Time becomes good because the day of salvation, the time of grace, dawns brightly in the heart of the believer.343 Goodness does not appear to be a characteristic of time per se; rather, it is something that time is granted through divine promise and divine action.344 Only divine activity can qualify time as truly good time. The flowing away, that is, time's transitoriness, which is basically experienced as negative, appears, on the other hand, to belong to the essence of time itself. What human beings experience as the destructive power of time is thus made relative—from the human perspective—by the subsequent qualification of time as a time of grace. This qualification accomplished by the saving acts of God in Christ also finds a partner in a preexistent qualification of time by divine foreknowledge:
Lang, ehe wir geboren, hast du uns angesehn! "Sie sinds, die vor den Toren des Lebens wartend stehn. Gebt ihnen Raum . . ."345
Divine, loving foreknowledge lends time a connection to eternity, so to speak, from the very beginning, and thus creates trust in the beings who are subject to all the destructive powers of transitoriness. On this basis, on the one hand, hope for an increasingly better understanding of divine truth is possible;346 and, on the other hand, an ethically responsible management of time is provided. It is necessary to be watchful,347 to make use of the brief time that one has,348 and to use it properly,349 as well as to heed the "signs of the times."350 Those who are rushed and pressed should take time to stop351 and live in God's now.352 Daily life should be a liturgy that celebrates the victory of Jesus each and every day.353 As already mentioned, in more recent hymns, times of suffering are no longer dealt with by being content to wait for eternal peace; rather, one strives to search and find meaning in the pres-
Two hymns from the Catholic tradition mention a special time that serves as a place of purification, namely, the interim state of purgatory.355
As already established, the otherworldliness of eternity has moved increasingly into the background during the twentieth century. It does not disappear, but time, growing in significance at its side, distinguishes itself as the habitat of human beings. Kurt Marti expresses an extremely radical this-worldliness in his text from 1986:
In uns kreist das Leben, das uns Gott gegeben, kreist als Stirb und Werde dieser Erde.356
It is a matter of hope for life, hope for the time that is and will come,357 for "Gott hat uns diese Erde gegeben, dass wir auf ihr die Zeit bestehen" (God gave us this earth on which to stand the test of time),358 and "[w]enn wir heute mutig wagen, auf Jesu Weg zu gehn, werden wir in unsern Tagen den kommenden Frieden sehn" (if today we courageously dare to follow the path of Jesus, we will see the coming peace in our days).359 Here, however, one must act in faith, since feelings allow us to enjoy for only brief moments that which, in reality, we possess all the time.360 Contrary to appearances, the future is already now real:
Redan är du den du en gang skall bli:
For "[d]er Himmel, der kommt, grüßt schon die Erde, die ist, wenn die Liebe das Leben verändert" (the heaven to come already greets the earth that exists, when love transforms life).362
When their sojourn in the habitat of time is finally over, then people "gar ur tiden" (they will leave time)363—as the Swedish language expresses it in a synonym for "dying." Until that time, however, the shaping of a lifetime is, to a great degree, the responsibility of human beings; and this also entails special risks. Human self-assertion leads, namely, to an attack on God's sovereignty. A hymn from the 1960s speaks of this dilemma:
Wir wollen leben und uns selbst behaupten.

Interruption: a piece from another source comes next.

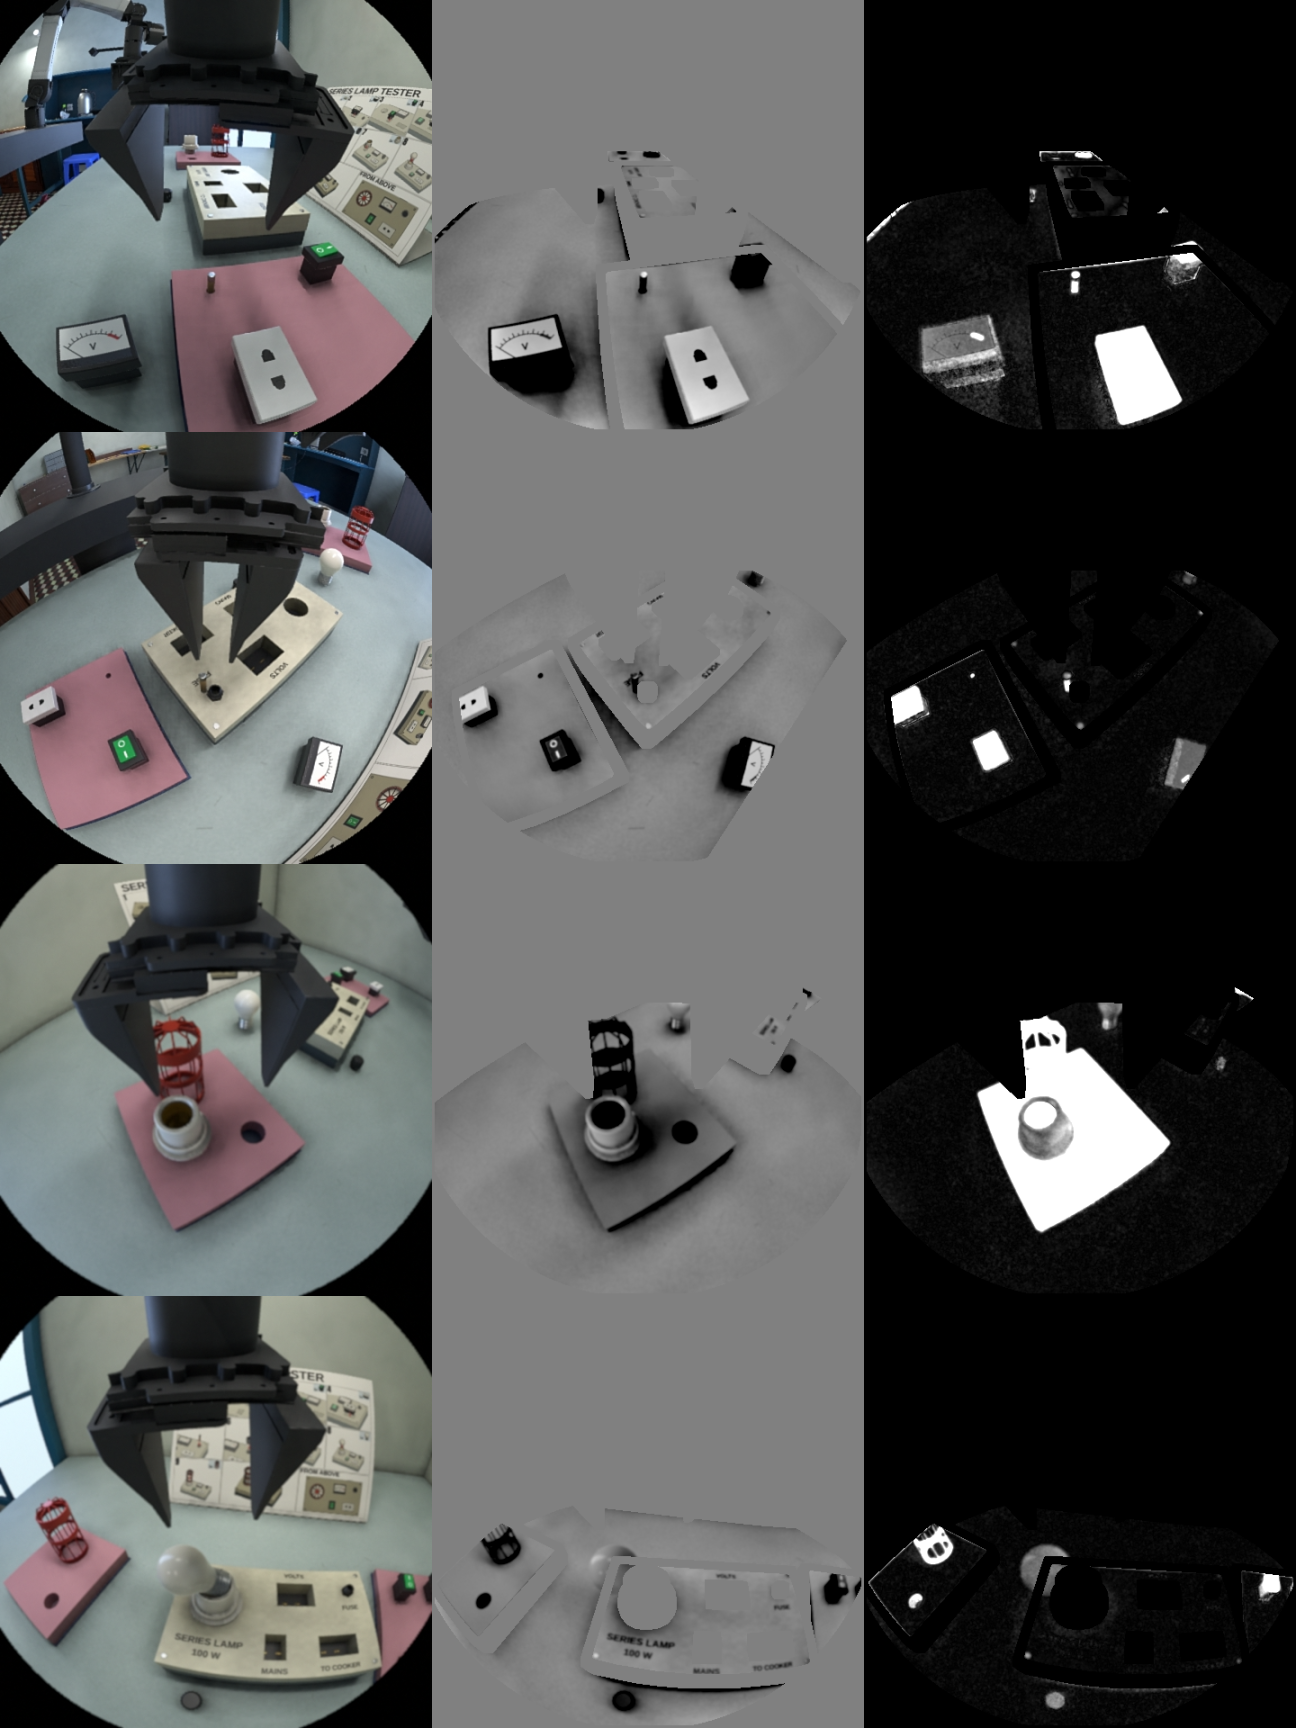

Doch deine Freiheit setzen wir aufs Spiel.
Nach unserm Willen soll die Welt sich ordnen.
Wir bauen selbstgerecht den Turm der Zeit.364
As a consequence of such Babylonian tower-building, we are dependent upon God's grace again and again:
von gestern und morgen sprich uns los.365
Thus, a person set free from the past and the future could then finally live in the now of the present, which in turn, according to Augustine,366 would be tantamount to a life in eternity.